Мне сразу вспомнилась Лейла, когда я заметил немного грязной посуды, оставшейся после вчерашних макарон с сыром. Я упал на диван, достал косму и отдался воспоминаниям о вчерашнем взбалмошном утре. И я представлял его, воспроизводил в своей голове помногу раз без причины, а потом встал в ступор. Я задумался, почему же Лейле было наплевать на мои опустевшие зрачки. Она ведь смотрела в мои глаза, въедалась в них своими и ничего. Никогда не слышал, чтобы у нее были друзья, выбравшие косму… Да я ни разу не слышал, чтобы у нее были друзья вообще. “Может, ее сложно удивить?” – думал я. А как думаешь ты?
В окне я увидел проходящего Мейса. Он довольно рано приходил в школу – мне казалось, что у него своих дел совсем нет. С виду он был похож на простого игрока в футбол: черные джинсы, черная футболка с принтом грибного взрыва посередине и желто-синяя толстовка на застежке, добавляющая его плечам объем, делая еще более мужественнее. Его волосы были постоянно покрыты тоннами геля, чтобы удерживать волосы лежащими назад. Они длинные, я понимал, зачем он это делал, но по итогу его волосы получались такие жирные, отражали свет так неестественно. Он шел так напряженно, грозно шевеля плечами, будто собирался драться. По пути постоянно заглядывал в рюкзак, совсем из рук не выпускал. Я не придал этому какого-либо значения, а зря.
При движении рукой мой протез издает малюсенький скрежет в месте локтя. Я каждое утро его замечал из-за приятной тишины, когда только доживающие свои дни птицы напевали свои непонятные песни. К этому скрежету я с каждым разом относился все халатнее, сгибая руку грубее, резвее и громче. Именно во время отдыха у окна, попаривая косму, я минимум десять минут глядел на свою неудачную руку и прокручивал в голове день на стройке.
Тот самый день
Что я могу сказать, мне нужны были деньги, а погодите – нет, неправда. Мне нужно было их зарабатывать, иначе мой отец бы прибил меня своими важными речами и большими тяжелыми руками.

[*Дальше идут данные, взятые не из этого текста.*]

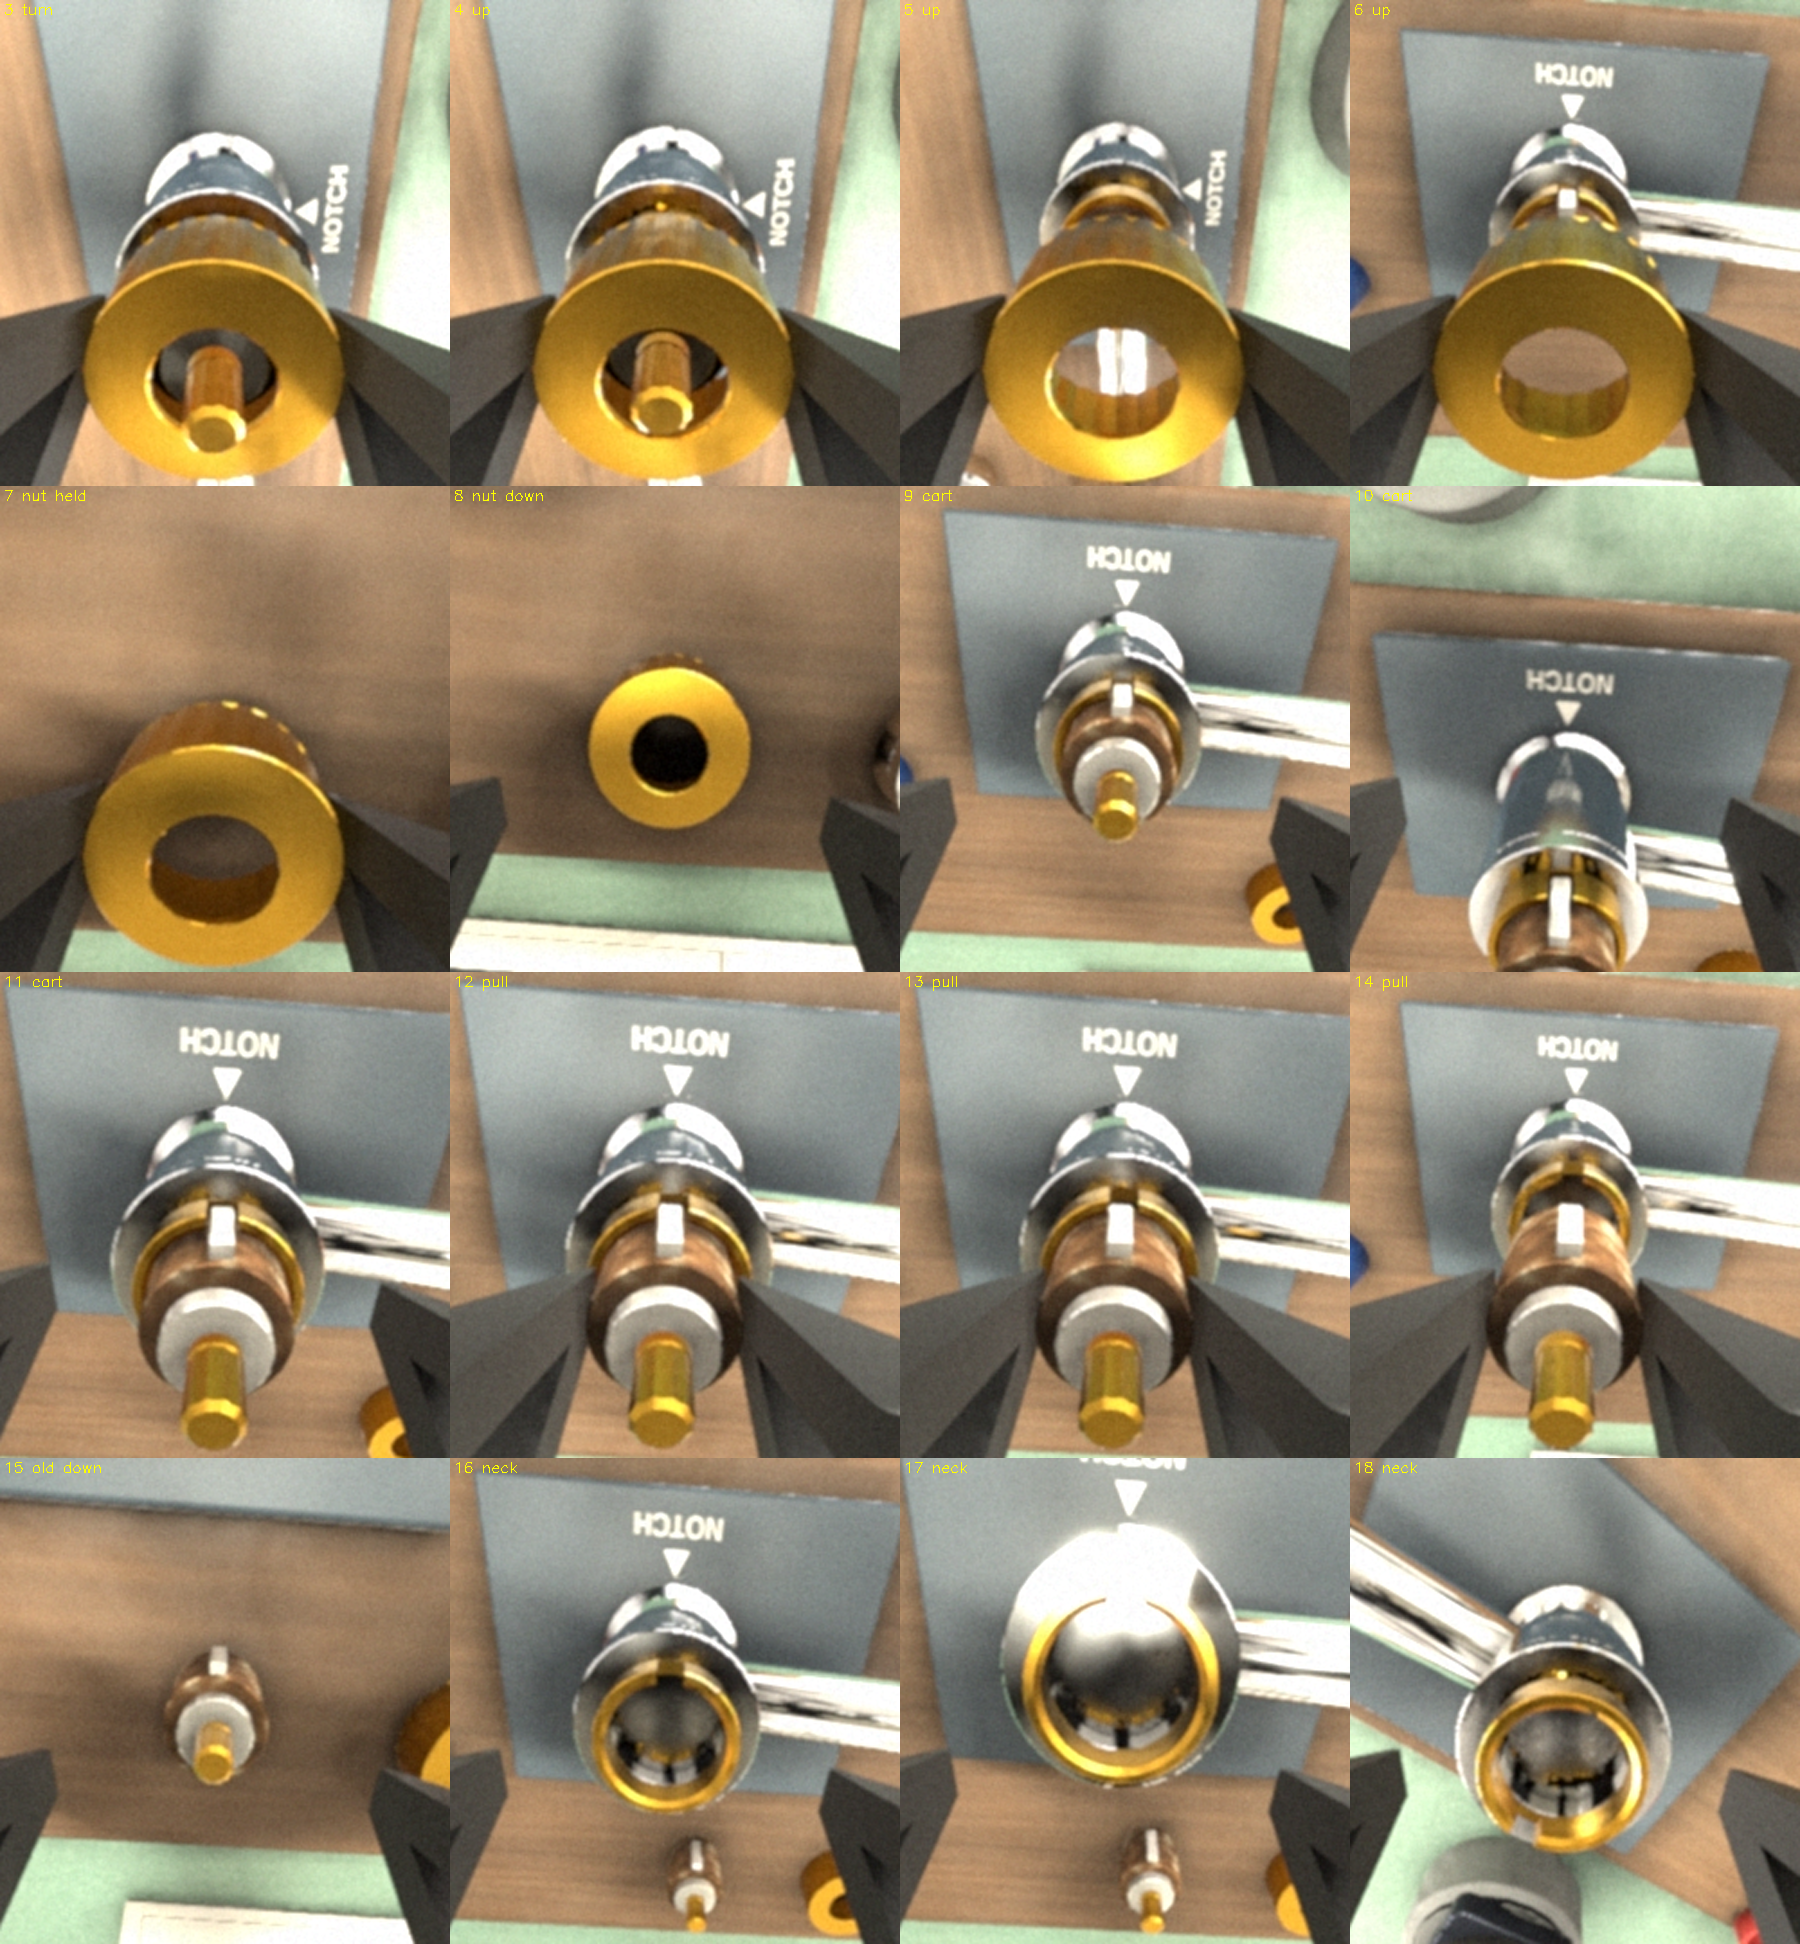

Я оказался молчаливым ребенком, во всем потакающим своему милому отцу. На каждом собеседовании я был позади его широкой спины, его черного байкерского жилета и парочки стволов за пазухой. Он мог добиваться своего, но не на поле государства: там победы ему не светило. Потому за своей коричневой бородой, закрывающий весь рот, он скалил зубы каждому работодателю, но держал вид лучшего папочки.
А я был такой: “Да… Ага”, – и подобные положительные ответы, чтобы удовлетворить людей, сидящих по ту сторону стола. Отец только и пытался устроить меня на работы поближе к людям, чтобы я смог найти себе пару тройку друзей, но из-за моего холодного лица, что бледнее мертвеца, меня либо не брали, либо выпирали. Я никому не нравился. Зачем держать несмешного, если он не гений, думаю так они полагали.
И хождения по кабинетам меня не радовали, так что я наконец-то взял себя в руки и сказал отцу, что эмоциями и разговорами я ничего не сделаю – пусть буду прилагать физическую силу.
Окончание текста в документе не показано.